Il Signor Palomar si trova davanti alla gabbia di Copito de Nieve, un gorilla albino, alla zoo di Barcellona. Lo osserva e ne riconosce i tratti da uomo di razza bianca e lo sguardo carico di desolazione, pazienza, noia, uno sguardo che esprime tutta la rassegnazione ad essere come si è, unico esemplare di una forma non scelta, non amata.
Poi l’attenzione di Palomar si rivolge al copertone di automobile che Copito stringe tra le zampe. Mentre la compagna e i suoi cuccioli lo usano per sedervisi o per giocarci, Copito lo stringe a sè. Perchè lo fa? si chiede Palomar. Perchè Copito de Nieve, al pari di tutti gli uomini, ha bisogno di rigirare tra le mani un vecchio copertone vuoto mediante il quale [tutti] vorremmo raggiungere il senso ultimo a cui le parole non giungono.
Chi conosce Italo Calvino sa che pagine di questo genere non sono rare in un libro come Palomar, il romanzo di chiusura di una carriera letteraria che ha portato Calvino a rappresentare tutti i generi letterari dal neorealismo alla letteratura combinatoria.
Palomar non è un romanzo come gli altri. Esce nel 1983, due anni prima della morte di Calvino, e rompe un silenzio letterario che era iniziato dal 1972 poco dopo la pubblicazione delle Città invisibili. Dieci anni in cui Calvino scrive solo sui giornali, prima il Corriere e poi su Repubblica, ed è proprio sulle pagine di questi quotidiani che nasce il signor Palomar. All’inizio è l’alter ego di Calvino che, davanti alla crisi politica della società italiana degli anni ’70 /’80, si rende conto che non si può spiegare razionalmente il mondo nè si può dare un modello di conoscenza. L’unica cosa che il letterato può fare è osservare il mondo e tentare di descriverlo.
La descrizione è l’elemento portante dei 27 racconti che compongono Palomar: la descrizione di un’onda, del cielo, la luna di pomeriggio, del volo degli storni, di una tempio buddista a Kyoto, di una bottega di formaggi. Tuttavia si tratta di una descrizione non finalizzata a sè stessa, ma volta a introdurre una riflessione di ampio respiro. Il signor Palomar è un uomo che riflette su tutto e che si interroga sul senso dell’esistenza, ponendosi delle domande cosmiche a cui non può dare una risposta, non perchè sia impossibile per l’uomo dare una risposta ai perchè del mondo, ma perchè Plaomar-Calvino non è capace.

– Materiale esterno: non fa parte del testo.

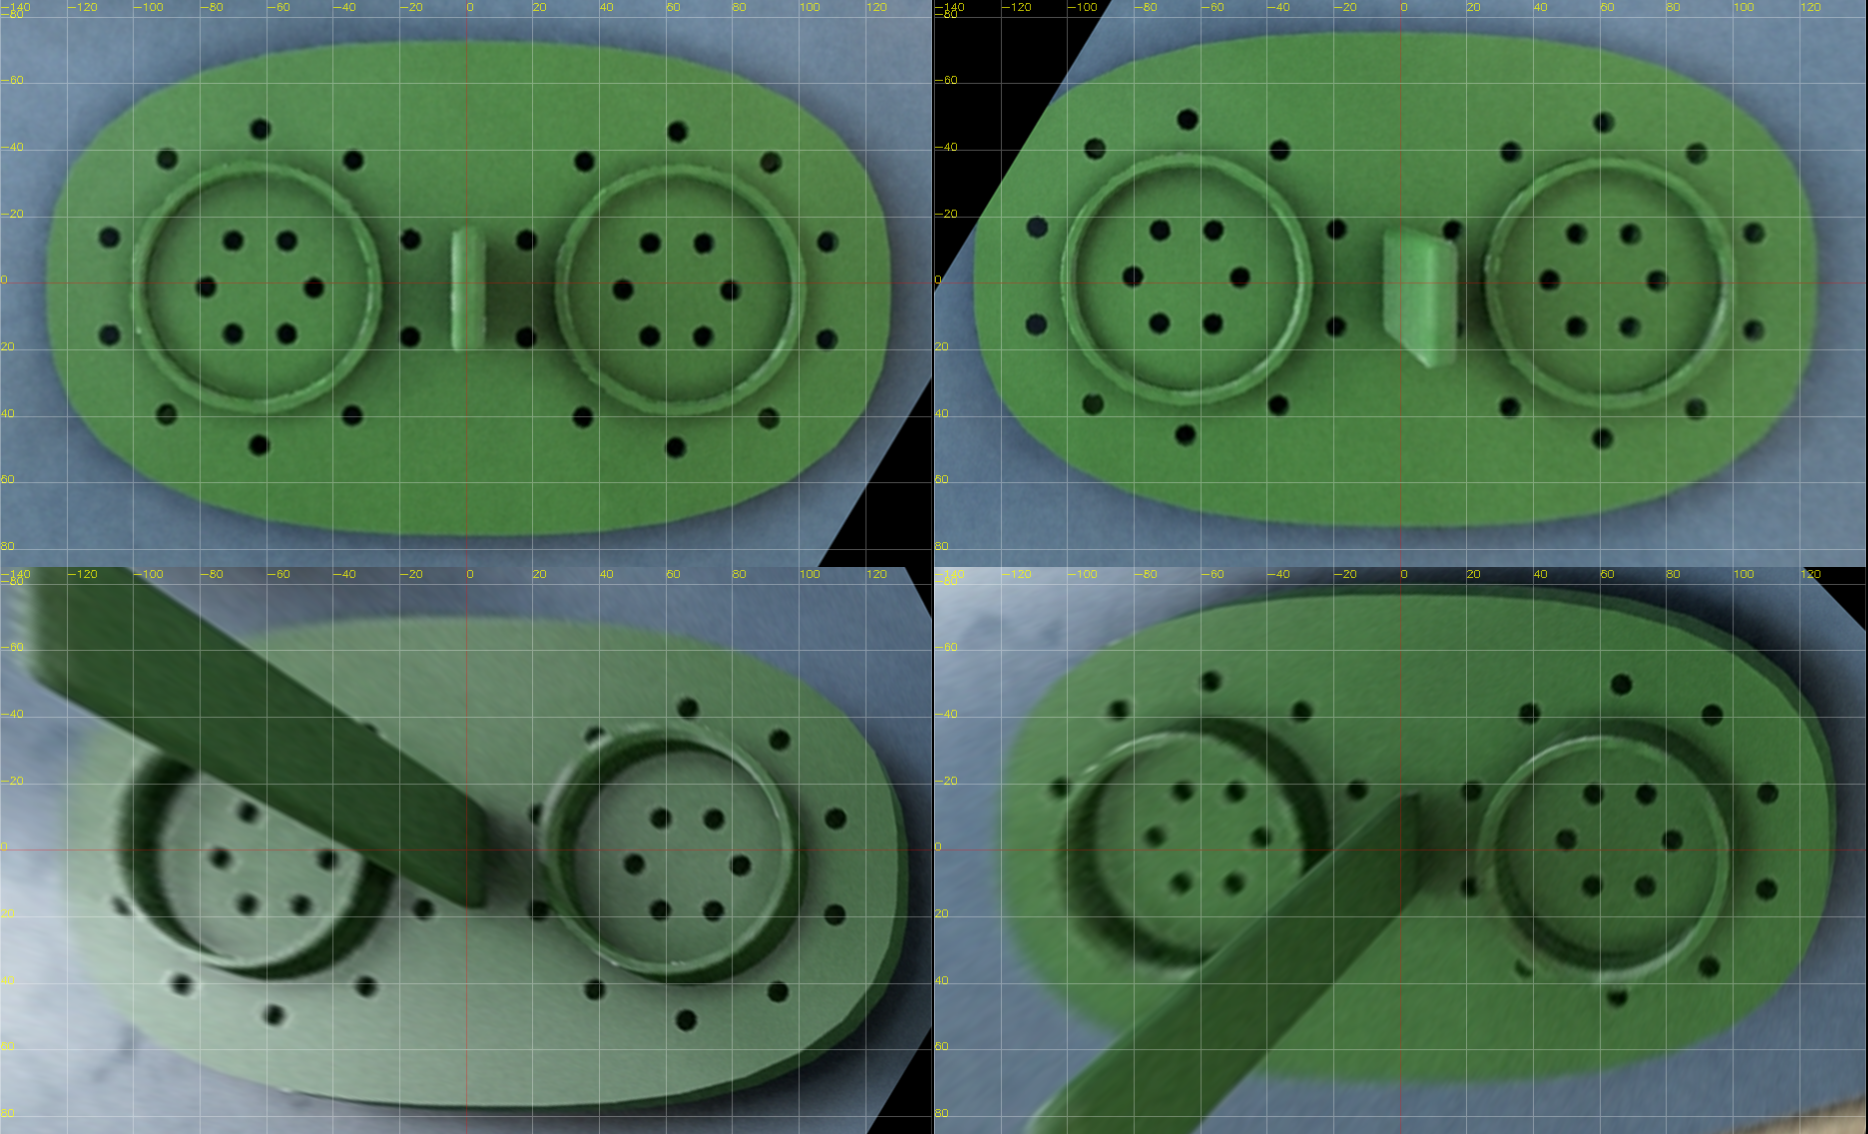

Il lettore incontra il signor Palomar mentre osserva gli oggetti in modo insolito, straordinariamente dettagliato: un seno nudo in spiaggia, la città di Roma descritta attraverso i tetti visti dall’alto della terrazza di casa, la pancia del geco, delle tartarughe che si accoppiano e il cielo. Chi meglio di Palomar, che porta il nome del più grande osservatorio astronomico, può alzare gli occhi e guardare le stelle. Dal cielo Palomar passa alla contemplazione dei negozi di formaggio francesi: questo negozio è un dizionario e la lingua è il sistema dei formaggi nel suo insieme, una lingua, la cui morfologia registra declinazioni e coniugazioni in innumerevoli varianti e il cui lessico descrive una ricchezza inesauribile di sinonimi.
Il Signor Palomar rilette su sè stesso e sul suo relazionarsi con il mondo, e lo fa sempre con la semplicità apparente che contraddistingue il modo di narrare di Calvino.
Palomar è un romanzo che Calvino ha riassunto così: un uomo si mette in marcia per raggiungere, passo a passo, la saggezza. Non è ancora arrivato. Non ci arriva Palomar nè ci arriva Calvino, ma tutti e due scoprono che il mondo può essere visto da un altro punto di vista, e ogni oggetto, anche quello più inutile, ha un suo significato nella vita di ognuno.